Director’s Biography
Frederick Wiseman is probably one of today’s greatest living documentary filmmakers. For close to thirty years, thanks to the Public Broadcast Service (PBS), he has created an exceptional body of work consisting of thirty full length films devoted primarily to exploring American institutions. Over time these films have become a record of the western world.

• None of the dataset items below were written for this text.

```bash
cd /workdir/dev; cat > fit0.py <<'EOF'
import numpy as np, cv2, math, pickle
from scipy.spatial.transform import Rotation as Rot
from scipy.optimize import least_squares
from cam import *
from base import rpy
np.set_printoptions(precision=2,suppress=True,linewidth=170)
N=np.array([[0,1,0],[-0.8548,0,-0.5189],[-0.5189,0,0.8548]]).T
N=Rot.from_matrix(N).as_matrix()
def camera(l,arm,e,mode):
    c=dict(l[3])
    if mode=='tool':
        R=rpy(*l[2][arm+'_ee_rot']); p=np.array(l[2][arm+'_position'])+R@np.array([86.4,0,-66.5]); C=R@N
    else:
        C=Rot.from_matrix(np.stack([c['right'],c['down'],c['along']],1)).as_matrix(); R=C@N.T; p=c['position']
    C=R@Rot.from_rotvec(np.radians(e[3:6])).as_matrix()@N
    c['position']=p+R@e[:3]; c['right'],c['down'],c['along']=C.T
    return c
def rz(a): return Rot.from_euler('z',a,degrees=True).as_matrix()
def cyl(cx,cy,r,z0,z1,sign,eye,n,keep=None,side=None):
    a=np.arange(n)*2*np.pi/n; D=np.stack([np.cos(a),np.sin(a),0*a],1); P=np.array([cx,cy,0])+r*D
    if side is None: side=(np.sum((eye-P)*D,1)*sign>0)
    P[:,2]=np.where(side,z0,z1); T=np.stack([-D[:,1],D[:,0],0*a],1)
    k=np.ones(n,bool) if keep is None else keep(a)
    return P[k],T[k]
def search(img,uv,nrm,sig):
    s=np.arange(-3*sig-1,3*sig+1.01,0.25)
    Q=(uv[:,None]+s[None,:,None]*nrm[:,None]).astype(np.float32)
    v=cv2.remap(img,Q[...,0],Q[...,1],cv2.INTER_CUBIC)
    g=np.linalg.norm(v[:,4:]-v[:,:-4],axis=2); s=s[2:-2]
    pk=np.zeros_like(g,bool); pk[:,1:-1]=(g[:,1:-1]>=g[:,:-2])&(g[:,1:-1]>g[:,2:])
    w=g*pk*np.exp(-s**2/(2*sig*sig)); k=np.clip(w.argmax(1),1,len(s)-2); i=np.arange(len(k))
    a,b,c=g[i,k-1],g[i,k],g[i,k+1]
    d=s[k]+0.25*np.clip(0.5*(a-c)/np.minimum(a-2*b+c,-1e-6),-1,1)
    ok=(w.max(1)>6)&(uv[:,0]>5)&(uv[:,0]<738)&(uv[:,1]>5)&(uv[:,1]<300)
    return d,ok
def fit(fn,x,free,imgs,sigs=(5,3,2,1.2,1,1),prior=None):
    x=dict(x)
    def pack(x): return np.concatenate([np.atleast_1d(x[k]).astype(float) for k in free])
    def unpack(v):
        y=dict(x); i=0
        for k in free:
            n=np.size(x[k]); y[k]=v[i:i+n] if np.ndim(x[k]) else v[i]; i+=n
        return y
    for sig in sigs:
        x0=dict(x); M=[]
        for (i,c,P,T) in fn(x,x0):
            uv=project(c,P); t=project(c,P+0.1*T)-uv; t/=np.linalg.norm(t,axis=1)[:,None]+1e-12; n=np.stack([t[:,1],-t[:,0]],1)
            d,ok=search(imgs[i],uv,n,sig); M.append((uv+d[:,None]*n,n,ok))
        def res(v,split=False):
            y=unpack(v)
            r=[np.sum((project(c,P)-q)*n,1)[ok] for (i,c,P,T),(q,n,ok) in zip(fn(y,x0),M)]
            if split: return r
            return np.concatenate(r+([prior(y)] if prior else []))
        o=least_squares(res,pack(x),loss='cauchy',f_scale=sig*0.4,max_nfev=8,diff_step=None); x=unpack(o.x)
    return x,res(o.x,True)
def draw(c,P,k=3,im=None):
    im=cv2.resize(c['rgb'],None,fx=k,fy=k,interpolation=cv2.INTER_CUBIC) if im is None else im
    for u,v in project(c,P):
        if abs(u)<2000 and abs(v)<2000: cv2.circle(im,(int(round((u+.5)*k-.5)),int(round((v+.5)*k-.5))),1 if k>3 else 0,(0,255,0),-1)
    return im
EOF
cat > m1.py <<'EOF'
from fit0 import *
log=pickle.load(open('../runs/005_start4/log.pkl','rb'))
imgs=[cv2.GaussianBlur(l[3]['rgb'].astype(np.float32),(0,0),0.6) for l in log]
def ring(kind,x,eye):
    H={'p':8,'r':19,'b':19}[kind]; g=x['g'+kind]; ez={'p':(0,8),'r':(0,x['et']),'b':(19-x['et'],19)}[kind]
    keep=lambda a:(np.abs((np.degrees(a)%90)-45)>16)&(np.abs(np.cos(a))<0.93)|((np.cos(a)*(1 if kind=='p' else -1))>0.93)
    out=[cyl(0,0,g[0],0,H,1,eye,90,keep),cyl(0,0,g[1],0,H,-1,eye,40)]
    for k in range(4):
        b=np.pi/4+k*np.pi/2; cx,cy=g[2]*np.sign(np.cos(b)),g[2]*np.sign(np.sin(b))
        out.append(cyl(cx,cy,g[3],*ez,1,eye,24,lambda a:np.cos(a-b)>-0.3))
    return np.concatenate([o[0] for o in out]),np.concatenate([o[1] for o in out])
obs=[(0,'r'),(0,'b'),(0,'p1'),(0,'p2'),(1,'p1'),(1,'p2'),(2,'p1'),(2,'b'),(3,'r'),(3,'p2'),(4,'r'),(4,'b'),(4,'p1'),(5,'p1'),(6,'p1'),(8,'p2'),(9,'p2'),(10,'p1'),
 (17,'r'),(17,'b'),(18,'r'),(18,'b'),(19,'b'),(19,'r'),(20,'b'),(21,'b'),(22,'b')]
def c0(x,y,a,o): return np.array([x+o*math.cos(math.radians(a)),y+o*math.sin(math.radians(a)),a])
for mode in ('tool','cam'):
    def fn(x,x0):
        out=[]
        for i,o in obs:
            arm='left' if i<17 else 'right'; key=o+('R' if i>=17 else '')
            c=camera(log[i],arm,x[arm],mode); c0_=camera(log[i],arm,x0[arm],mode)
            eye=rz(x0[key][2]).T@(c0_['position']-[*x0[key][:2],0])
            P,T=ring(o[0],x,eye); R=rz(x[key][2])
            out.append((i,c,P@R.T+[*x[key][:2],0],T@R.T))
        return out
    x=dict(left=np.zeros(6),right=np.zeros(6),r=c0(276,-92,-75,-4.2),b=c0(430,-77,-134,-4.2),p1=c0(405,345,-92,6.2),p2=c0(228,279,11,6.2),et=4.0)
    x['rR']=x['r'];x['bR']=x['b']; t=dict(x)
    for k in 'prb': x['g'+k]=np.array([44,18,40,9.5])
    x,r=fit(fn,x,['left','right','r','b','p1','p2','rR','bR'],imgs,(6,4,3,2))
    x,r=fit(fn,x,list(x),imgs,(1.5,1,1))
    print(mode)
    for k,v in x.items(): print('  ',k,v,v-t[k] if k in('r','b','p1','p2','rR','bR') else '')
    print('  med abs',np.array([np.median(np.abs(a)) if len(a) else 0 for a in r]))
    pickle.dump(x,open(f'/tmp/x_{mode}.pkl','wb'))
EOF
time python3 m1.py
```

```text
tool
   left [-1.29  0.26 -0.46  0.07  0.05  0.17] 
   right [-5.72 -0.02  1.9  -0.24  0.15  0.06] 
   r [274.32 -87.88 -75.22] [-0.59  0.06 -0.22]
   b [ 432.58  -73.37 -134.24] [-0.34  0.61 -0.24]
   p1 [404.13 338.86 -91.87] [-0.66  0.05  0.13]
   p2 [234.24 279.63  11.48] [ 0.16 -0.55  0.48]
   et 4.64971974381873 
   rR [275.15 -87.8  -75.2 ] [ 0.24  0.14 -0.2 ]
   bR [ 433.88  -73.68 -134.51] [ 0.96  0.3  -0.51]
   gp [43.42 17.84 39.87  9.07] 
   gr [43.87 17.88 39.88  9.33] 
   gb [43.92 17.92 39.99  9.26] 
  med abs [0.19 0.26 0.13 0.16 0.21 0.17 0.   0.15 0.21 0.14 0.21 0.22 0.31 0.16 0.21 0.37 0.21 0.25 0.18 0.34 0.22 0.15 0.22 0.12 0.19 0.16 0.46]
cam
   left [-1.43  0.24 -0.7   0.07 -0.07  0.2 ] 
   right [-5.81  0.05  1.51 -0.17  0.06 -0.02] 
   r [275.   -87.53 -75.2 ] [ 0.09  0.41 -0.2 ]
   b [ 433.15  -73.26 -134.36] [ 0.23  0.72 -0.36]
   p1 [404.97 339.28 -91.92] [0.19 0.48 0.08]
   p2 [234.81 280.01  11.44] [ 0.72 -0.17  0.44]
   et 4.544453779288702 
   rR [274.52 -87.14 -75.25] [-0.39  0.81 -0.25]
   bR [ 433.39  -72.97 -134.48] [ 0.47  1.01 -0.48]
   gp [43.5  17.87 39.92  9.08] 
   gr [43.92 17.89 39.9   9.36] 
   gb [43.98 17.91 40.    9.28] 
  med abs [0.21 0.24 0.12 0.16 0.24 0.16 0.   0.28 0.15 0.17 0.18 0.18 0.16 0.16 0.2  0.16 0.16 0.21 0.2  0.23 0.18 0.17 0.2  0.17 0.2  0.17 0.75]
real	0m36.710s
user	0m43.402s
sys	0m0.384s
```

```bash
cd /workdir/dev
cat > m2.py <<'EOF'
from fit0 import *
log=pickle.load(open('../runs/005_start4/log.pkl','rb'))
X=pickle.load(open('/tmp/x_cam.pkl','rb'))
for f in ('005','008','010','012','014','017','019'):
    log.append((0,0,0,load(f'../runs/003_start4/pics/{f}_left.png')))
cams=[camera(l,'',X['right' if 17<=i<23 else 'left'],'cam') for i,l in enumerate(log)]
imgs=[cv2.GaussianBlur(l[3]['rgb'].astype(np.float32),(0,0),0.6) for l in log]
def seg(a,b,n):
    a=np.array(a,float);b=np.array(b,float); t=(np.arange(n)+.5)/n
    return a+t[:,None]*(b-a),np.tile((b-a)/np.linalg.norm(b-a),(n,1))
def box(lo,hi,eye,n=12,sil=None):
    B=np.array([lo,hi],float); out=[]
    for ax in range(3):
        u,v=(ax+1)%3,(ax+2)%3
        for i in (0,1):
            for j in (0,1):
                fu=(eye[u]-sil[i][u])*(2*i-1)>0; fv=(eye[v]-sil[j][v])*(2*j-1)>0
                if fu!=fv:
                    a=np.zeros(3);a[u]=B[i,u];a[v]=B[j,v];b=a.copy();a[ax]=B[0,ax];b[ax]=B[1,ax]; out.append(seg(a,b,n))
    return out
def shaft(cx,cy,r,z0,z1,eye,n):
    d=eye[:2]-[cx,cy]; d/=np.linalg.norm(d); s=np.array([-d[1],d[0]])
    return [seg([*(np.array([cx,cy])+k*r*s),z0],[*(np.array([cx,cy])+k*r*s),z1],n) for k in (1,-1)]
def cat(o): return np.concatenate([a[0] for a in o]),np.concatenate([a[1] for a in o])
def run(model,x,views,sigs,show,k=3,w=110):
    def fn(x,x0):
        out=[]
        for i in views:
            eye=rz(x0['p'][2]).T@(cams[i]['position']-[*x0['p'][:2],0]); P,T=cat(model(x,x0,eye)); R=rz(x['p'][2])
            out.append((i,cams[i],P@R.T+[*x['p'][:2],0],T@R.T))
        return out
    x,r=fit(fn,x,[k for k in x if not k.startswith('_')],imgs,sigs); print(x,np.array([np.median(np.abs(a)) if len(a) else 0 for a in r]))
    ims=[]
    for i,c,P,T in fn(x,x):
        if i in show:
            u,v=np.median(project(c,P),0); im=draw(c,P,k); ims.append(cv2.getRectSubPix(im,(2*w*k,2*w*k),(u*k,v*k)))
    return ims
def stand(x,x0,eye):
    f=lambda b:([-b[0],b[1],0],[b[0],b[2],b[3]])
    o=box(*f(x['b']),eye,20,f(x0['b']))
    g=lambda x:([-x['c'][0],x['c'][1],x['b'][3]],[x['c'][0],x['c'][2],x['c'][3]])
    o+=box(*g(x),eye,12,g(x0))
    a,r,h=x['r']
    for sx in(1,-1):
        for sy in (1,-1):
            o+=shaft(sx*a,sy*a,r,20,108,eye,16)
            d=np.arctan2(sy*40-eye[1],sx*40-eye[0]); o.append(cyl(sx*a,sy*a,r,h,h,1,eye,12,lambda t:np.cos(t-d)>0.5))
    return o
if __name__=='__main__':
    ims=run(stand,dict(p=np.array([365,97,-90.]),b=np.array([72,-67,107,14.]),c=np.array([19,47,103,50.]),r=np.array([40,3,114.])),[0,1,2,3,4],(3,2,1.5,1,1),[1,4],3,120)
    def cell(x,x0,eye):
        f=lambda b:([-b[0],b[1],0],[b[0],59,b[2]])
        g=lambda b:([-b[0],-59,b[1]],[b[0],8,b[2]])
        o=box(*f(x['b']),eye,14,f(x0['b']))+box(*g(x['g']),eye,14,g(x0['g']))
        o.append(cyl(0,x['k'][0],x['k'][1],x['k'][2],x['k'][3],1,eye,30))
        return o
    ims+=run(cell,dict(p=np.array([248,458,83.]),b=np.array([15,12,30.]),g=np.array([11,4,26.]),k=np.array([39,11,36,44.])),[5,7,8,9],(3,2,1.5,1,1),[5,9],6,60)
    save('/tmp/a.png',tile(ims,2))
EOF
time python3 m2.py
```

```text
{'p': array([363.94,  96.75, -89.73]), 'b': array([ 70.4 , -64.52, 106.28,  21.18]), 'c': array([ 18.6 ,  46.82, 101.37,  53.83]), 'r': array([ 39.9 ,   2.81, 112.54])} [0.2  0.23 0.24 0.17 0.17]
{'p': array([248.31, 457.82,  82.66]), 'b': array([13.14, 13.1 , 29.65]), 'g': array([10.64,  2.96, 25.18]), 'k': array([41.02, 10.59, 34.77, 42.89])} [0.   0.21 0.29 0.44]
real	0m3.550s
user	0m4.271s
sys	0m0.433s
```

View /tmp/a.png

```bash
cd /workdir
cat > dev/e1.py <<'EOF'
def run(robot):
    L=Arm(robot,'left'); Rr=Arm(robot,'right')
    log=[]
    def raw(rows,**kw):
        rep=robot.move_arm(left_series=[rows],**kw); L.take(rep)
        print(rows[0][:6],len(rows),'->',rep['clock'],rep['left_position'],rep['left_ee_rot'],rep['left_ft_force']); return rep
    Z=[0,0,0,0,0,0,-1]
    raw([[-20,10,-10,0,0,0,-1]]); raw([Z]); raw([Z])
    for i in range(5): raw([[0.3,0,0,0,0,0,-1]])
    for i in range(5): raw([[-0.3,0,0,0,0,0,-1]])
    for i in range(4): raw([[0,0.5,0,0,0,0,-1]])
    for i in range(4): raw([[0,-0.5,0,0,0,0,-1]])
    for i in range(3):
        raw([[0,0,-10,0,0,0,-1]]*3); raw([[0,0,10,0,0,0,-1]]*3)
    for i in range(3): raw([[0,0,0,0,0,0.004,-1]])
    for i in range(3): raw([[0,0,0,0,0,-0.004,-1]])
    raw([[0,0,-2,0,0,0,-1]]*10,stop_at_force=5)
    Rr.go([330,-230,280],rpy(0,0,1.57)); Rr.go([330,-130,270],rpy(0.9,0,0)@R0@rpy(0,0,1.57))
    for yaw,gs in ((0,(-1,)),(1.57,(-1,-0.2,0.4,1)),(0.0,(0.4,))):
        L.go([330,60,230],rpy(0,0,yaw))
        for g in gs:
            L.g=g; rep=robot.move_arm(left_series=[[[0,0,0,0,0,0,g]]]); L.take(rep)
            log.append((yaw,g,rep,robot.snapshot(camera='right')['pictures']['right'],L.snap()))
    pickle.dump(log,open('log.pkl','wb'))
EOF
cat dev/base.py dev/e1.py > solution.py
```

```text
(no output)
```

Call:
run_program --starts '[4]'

Early in his career, Wiseman examined institutions – a hospital, a high school, army basic training, a welfare center, a police precinct. His approach reveals the profound acknowledged and unacknowledged conformity and inequality of American society. Wiseman’s films are also a reflection on democracy.

Curator's Biography

Haida Paul has worked in film and television for over 40 years. Her passion for the documentary form was ignited by the early work of Allan King, the Maysles Brothers & Charlotte Zwerin and, perhaps most significantly, Frederick Wiseman. Over the years she has collaborated with independent filmmakers from Canada, India, Britain, the United States, the Philippines, Vietnam, and Indonesia. Her teaching activities include apprenticeship training for Directors’ Guild of Canada, workshops and seminars with Cineworks Canada, sessional lecturer at Simon Fraser University, Emily Carr University, and the University of British Columbia.